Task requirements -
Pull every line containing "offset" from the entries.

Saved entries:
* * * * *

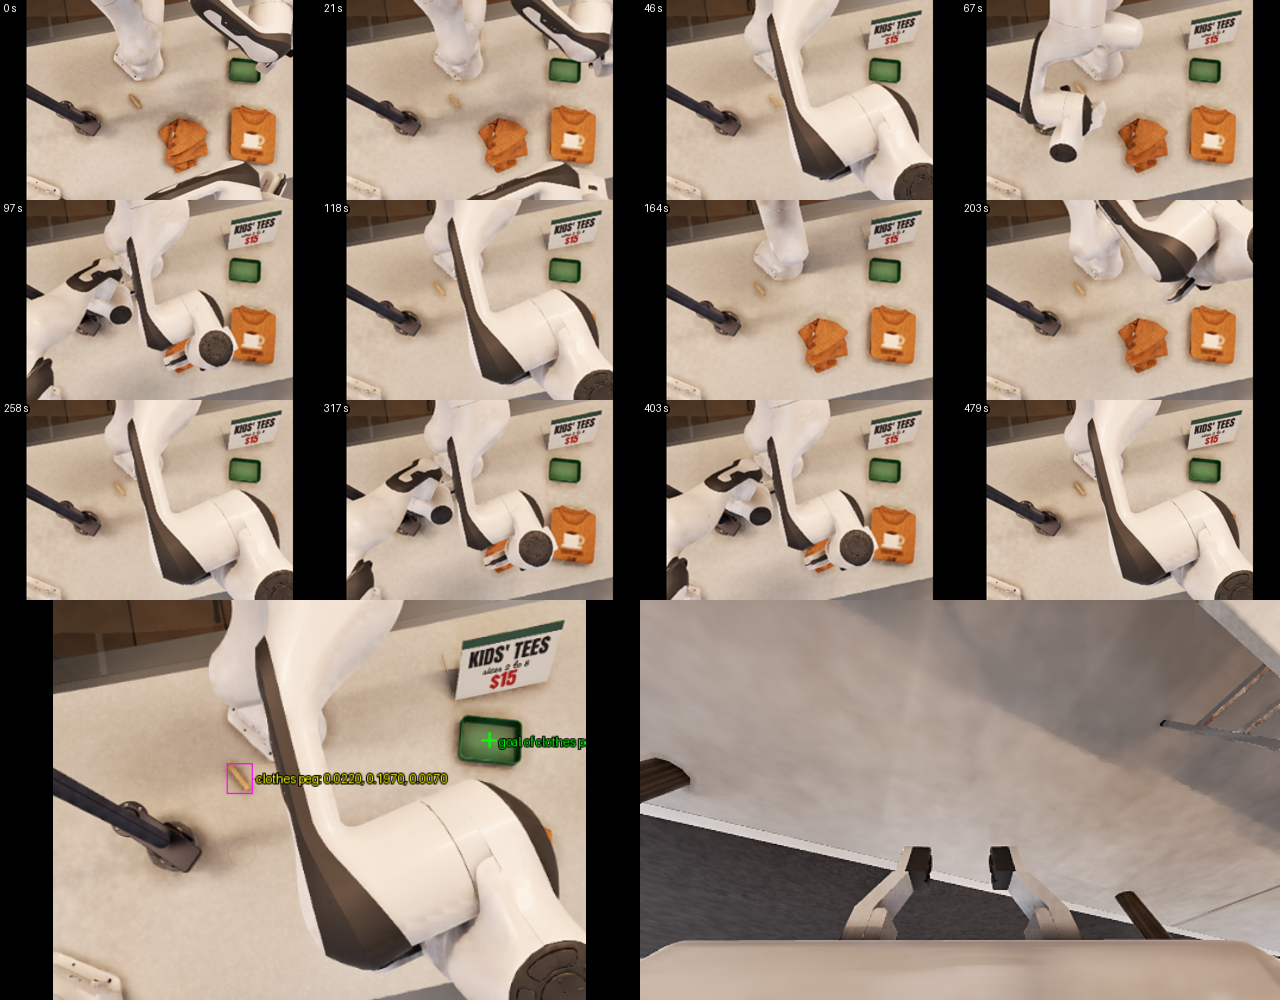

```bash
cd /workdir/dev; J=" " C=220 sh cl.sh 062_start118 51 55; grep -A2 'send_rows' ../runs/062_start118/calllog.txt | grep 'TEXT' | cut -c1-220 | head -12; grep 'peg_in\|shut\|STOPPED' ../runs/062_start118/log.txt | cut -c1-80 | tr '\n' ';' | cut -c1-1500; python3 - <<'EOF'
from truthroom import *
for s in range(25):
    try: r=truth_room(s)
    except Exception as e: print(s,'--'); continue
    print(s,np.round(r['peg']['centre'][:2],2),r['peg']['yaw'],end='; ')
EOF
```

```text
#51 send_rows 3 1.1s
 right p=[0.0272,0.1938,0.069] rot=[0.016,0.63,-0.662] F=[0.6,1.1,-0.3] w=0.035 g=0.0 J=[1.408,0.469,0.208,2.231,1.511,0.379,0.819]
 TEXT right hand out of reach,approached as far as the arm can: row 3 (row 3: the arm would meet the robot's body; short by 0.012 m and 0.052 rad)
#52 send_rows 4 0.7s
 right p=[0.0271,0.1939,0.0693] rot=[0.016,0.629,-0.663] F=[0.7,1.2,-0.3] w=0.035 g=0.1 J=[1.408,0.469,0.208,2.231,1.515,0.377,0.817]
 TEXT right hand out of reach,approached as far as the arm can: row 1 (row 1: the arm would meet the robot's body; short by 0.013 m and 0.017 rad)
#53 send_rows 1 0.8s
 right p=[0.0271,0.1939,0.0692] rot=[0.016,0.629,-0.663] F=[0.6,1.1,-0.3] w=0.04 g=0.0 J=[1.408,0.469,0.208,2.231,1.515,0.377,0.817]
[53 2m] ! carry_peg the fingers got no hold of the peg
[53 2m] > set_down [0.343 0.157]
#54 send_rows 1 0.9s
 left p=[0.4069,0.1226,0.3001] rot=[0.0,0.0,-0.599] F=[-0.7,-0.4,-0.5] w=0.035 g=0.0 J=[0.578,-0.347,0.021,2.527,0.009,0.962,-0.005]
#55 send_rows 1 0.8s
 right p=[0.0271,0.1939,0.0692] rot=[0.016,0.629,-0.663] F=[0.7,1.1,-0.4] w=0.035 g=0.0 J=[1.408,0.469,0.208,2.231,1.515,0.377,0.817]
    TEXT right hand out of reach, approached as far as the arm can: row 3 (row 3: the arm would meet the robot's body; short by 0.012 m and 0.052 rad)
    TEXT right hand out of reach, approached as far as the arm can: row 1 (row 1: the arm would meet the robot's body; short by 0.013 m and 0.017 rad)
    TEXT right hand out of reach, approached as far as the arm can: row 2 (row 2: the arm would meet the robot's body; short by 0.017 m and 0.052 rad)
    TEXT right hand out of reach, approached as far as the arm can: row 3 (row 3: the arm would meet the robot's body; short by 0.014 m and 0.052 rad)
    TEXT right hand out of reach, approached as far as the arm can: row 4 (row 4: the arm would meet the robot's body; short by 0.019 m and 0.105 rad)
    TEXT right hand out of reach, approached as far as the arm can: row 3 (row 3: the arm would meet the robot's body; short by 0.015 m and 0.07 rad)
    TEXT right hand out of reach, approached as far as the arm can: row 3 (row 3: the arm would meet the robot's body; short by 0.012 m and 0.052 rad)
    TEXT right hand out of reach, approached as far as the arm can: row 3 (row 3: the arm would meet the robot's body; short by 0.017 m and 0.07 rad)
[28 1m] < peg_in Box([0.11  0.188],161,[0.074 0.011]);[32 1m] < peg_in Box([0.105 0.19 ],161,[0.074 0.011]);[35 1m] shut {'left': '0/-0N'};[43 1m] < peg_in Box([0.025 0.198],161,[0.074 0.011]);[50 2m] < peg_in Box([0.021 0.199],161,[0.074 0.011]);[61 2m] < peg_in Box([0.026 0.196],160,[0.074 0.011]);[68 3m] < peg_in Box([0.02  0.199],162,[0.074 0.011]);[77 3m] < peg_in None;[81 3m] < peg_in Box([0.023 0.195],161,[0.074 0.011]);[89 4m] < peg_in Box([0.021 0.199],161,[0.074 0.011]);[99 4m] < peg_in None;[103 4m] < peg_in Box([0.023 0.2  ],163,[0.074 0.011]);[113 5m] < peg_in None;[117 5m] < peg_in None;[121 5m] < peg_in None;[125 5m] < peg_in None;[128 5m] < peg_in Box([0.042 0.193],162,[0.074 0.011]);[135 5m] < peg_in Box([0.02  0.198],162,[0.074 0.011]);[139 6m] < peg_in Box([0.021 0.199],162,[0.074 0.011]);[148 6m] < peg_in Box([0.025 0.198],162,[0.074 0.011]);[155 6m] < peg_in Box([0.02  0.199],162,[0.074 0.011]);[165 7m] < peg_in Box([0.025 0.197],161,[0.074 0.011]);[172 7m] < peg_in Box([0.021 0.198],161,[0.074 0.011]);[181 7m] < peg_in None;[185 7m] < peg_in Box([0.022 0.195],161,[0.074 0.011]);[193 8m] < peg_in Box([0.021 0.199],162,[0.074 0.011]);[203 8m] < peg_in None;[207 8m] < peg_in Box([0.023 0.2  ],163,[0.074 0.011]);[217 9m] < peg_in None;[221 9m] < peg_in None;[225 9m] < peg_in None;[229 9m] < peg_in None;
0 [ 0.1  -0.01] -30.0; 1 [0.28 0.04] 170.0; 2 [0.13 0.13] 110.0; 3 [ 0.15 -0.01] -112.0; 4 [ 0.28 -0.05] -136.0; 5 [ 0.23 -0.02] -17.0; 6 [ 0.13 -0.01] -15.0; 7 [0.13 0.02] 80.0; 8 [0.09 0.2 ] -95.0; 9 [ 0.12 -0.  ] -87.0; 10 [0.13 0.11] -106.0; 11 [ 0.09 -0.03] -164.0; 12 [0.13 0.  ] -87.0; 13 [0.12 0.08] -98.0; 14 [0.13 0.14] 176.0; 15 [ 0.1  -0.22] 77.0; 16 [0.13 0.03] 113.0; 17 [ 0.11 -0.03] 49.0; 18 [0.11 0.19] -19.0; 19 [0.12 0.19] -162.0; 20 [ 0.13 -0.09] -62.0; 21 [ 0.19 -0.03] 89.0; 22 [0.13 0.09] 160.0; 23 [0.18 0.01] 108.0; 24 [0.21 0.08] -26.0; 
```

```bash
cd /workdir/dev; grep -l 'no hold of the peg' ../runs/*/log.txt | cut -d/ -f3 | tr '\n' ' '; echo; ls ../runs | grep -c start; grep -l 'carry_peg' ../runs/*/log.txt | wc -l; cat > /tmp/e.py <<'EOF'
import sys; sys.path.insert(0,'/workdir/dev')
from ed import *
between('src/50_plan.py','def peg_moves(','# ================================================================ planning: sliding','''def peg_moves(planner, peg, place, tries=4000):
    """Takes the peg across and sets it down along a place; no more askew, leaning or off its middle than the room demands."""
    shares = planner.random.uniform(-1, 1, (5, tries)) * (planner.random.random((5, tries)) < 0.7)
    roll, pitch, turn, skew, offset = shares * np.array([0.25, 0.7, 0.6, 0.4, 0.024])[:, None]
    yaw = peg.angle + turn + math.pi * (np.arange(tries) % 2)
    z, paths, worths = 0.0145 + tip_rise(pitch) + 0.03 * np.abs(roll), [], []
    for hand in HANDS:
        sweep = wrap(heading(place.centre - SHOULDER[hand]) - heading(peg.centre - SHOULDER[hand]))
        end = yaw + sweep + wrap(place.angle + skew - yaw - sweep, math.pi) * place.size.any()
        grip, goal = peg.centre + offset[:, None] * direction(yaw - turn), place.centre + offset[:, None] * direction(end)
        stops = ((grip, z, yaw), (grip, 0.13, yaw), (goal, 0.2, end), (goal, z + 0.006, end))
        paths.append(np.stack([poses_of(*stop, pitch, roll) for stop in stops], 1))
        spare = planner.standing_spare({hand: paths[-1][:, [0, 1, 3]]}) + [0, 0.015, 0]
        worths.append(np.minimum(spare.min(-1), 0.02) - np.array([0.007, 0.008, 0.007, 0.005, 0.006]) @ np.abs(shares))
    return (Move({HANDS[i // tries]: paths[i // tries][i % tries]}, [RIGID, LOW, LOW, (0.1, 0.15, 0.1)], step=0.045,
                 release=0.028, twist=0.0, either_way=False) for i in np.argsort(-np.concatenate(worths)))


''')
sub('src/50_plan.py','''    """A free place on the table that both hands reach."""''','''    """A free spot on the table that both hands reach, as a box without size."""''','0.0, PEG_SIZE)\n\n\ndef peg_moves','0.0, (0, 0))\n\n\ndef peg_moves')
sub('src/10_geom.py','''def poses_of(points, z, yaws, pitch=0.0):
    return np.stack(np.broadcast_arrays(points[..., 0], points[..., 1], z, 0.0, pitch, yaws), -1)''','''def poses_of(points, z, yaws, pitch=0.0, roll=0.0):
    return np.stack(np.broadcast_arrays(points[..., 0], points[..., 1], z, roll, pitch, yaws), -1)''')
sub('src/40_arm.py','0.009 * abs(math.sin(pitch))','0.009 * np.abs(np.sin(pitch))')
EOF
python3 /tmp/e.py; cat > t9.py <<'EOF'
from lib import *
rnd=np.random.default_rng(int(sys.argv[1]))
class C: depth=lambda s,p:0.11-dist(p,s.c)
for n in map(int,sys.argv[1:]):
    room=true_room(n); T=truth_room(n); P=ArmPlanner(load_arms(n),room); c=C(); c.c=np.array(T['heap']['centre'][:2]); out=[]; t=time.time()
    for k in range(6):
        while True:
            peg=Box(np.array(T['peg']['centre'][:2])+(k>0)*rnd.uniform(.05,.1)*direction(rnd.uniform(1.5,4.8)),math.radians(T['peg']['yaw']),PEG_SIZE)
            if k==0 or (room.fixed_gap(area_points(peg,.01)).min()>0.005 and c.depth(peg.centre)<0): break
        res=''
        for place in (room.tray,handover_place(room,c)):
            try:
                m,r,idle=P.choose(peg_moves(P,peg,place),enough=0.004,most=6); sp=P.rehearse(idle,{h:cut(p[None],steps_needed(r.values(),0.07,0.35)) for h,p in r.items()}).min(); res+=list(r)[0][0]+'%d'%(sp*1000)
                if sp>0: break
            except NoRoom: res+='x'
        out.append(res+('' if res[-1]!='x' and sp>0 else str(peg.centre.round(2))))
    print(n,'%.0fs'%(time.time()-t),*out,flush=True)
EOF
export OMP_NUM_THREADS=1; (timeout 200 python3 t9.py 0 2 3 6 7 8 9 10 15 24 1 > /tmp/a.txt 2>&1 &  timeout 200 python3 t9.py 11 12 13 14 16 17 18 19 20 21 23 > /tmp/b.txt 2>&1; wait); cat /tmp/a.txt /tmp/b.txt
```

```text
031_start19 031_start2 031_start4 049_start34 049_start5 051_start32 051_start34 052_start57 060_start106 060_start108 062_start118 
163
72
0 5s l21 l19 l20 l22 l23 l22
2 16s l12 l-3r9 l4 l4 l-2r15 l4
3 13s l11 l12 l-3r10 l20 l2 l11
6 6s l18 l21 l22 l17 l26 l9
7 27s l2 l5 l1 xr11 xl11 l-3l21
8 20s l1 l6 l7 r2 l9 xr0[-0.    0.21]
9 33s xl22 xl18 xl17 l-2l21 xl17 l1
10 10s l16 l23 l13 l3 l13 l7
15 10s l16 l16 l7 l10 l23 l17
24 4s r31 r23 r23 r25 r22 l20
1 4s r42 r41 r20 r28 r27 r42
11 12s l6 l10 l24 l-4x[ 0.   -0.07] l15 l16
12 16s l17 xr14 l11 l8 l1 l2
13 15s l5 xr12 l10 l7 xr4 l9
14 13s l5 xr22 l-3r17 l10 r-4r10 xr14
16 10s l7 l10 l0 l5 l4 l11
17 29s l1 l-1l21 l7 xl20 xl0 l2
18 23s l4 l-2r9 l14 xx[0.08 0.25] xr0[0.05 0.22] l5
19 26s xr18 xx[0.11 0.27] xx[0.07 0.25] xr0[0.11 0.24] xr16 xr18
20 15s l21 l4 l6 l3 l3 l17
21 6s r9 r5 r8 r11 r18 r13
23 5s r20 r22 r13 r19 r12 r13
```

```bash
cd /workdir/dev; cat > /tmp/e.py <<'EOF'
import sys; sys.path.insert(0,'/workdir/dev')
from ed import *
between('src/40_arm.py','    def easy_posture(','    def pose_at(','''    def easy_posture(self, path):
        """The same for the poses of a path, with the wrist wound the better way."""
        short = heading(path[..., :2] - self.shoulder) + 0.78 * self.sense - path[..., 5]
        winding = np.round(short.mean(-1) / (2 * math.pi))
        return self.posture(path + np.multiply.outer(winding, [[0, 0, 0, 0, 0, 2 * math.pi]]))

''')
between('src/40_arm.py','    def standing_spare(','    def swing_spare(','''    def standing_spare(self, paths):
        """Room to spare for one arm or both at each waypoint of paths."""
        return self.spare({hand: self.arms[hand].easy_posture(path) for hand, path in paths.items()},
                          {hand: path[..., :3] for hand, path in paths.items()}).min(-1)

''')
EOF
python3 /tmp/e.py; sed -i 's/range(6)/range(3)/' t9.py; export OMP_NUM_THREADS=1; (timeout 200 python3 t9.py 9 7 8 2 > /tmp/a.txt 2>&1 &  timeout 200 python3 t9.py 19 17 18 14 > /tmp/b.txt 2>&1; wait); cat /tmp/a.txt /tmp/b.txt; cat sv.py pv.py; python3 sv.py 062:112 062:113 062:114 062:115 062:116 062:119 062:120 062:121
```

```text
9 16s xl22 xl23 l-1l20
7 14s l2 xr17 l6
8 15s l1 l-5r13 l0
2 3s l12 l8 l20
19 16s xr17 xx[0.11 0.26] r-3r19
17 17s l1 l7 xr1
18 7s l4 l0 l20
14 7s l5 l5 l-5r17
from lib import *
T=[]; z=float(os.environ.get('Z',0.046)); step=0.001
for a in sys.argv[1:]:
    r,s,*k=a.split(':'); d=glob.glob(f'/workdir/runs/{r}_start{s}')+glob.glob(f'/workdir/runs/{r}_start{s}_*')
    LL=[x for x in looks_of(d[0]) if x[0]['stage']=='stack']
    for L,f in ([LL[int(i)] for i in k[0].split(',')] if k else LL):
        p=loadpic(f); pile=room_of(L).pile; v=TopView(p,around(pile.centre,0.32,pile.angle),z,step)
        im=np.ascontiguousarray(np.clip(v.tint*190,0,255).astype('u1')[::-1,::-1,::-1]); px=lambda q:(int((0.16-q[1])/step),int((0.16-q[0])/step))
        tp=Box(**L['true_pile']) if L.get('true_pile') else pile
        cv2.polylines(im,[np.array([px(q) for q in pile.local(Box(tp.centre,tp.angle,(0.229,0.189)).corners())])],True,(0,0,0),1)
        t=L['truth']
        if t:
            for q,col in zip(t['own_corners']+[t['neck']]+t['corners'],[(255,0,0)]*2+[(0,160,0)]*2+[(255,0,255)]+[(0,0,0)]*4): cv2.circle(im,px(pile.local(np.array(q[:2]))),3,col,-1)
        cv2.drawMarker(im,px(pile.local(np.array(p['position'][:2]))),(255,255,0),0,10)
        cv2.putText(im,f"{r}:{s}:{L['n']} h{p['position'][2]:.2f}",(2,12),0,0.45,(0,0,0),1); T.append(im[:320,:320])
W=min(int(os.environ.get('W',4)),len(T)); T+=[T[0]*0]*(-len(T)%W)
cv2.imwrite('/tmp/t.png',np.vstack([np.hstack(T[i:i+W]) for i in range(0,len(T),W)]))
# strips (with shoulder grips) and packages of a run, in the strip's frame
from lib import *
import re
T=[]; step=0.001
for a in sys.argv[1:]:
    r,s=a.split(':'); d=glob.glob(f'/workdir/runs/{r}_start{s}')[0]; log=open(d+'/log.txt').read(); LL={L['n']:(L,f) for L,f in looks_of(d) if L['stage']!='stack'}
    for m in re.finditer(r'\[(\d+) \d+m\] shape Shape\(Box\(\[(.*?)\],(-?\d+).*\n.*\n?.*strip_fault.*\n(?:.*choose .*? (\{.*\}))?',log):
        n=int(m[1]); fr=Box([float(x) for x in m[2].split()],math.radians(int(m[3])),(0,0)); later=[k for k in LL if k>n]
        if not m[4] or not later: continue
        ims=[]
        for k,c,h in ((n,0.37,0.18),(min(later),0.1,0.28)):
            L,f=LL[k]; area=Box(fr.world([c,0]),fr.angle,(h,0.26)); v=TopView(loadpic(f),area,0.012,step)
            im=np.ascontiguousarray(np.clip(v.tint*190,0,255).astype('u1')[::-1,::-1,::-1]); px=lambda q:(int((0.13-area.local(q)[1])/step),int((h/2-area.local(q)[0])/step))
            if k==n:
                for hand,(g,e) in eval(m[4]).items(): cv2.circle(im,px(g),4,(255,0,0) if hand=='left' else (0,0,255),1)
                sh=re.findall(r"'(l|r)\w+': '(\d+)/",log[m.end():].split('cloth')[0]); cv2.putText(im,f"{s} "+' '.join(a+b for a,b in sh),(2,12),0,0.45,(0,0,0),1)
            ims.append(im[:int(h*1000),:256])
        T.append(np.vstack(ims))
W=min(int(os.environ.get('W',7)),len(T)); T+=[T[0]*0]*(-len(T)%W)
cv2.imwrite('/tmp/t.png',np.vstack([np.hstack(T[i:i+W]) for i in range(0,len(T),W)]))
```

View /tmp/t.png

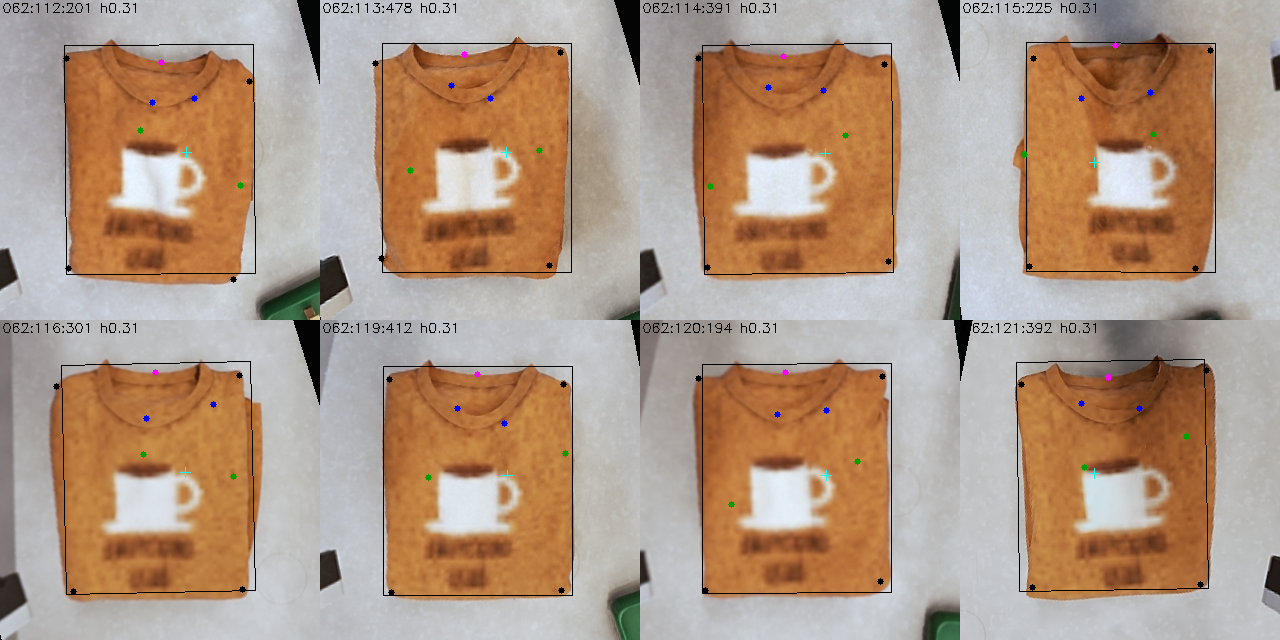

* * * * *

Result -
    roll, pitch, turn, skew, offset = shares * np.array([0.25, 0.7, 0.6, 0.4, 0.024])[:, None]
        grip, goal = peg.centre + offset[:, None] * direction(yaw - turn), place.centre + offset[:, None] * direction(end)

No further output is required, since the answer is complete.